4.5. The Cancer Genome Atlas Analysis

For gene expression analysis, normalized RPKM (reads per kilobase million) values were downloaded from the Genomics Data Common Data Portal (https://portal.gdc.cancer.gov/) along with patient clinical data. TGCA dataset includes 404 bladder cancer patients (74% male and 26% female) with different stages of the disease as follows: less than T2a (42 patients), T2a (25 patients), T2b (56 patients), and T3–T4 (251 patients). The vast majority of the tumors are high grade (94%), while low grade tumors are 5%. Patients without indications about the tumor stage or grade were excluded. ANOVA tests were performed by using the R software package (https://www.R-project.org/) [35,36]. Kaplan–Meier survival plots of bladder cancer patients with high or low FAAH and NAAA were drawn using data from the Kaplan–Meier database available at www.kmplot.com [37].

4.6. Statistical Analysis

All urine samples (from controls and patients) were extracted in duplicate and analyzed (at least) in duplicate; the mean calculated for each sample was used for statistical analyses. Statistical analyses were performed with GraphPad Prism 5; the significance of the EC and NAE level variations between the samples of the controls and the patients were assessed by the unpaired Student’s t-test. A one-way ANOVA was applied to compare healthy controls to patients with bladder cancer divided into two groups—NMIBC and MIBC. The diagnostic performance for each biomarker was evaluated using receiver operating characteristic curve (ROC) analysis, reporting the area under the curve (AUC). The significance of differences in the endocannabinoid system components expression in healthy and bladder cancer samples were assessed by one-way ANOVA using R software.

5. Conclusions

Bladder cancer is a frequently diagnosed cancer worldwide with a high rate of recurrence linked to significant lifetime treatment costs and long-term surveillance with invasive monitoring. Moreover, the involvement of the ECS in urinary cancer onset and progression is well known. Considering the urgent need of a new and non-invasive monitoring process and the advantageous option of being able to exploit urine samples, which are directly in contact with tumor cells, we explored the possibility of linking ECS activity alterations to bladder cancer onset.

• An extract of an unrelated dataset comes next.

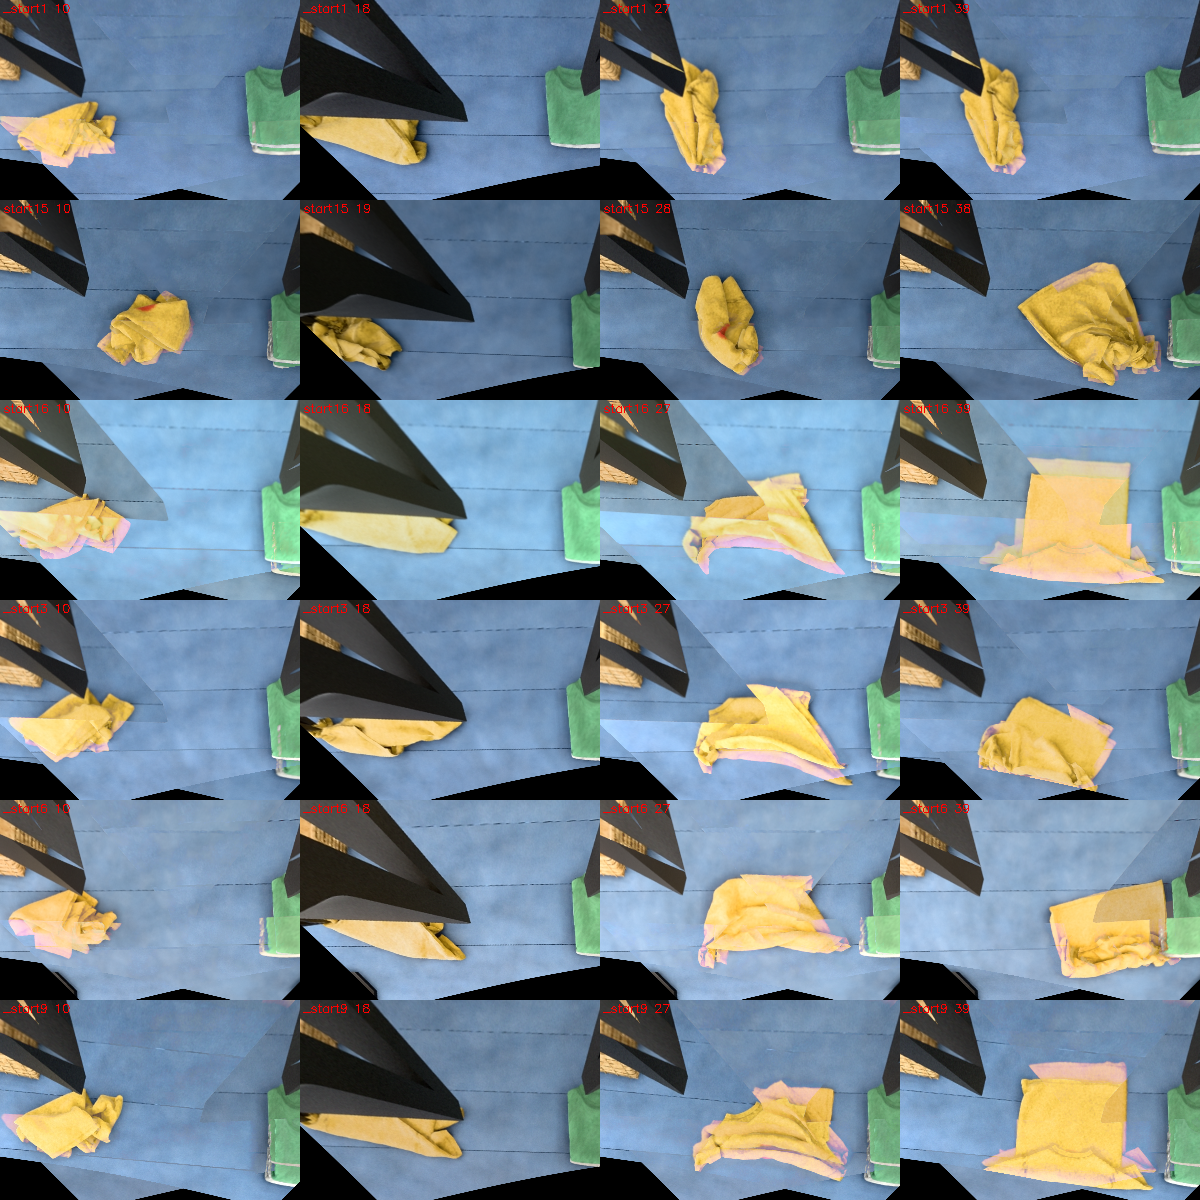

The obtained preliminary data strongly suggest promoting ECs and NAEs, with particular attention to AEA and SEA urine levels, as early biomarkers for bladder cancer. Moreover, statistically significant variations in the expression of EC metabolic enzymes is linked to bladder cancer, supporting the hypothesis of an activation of the ECS to counteract bladder cancer.

Further experiments, performed on a larger cohort of patients, are required to validate this hypothesis and could promote ECs and NAEs as new biomarkers.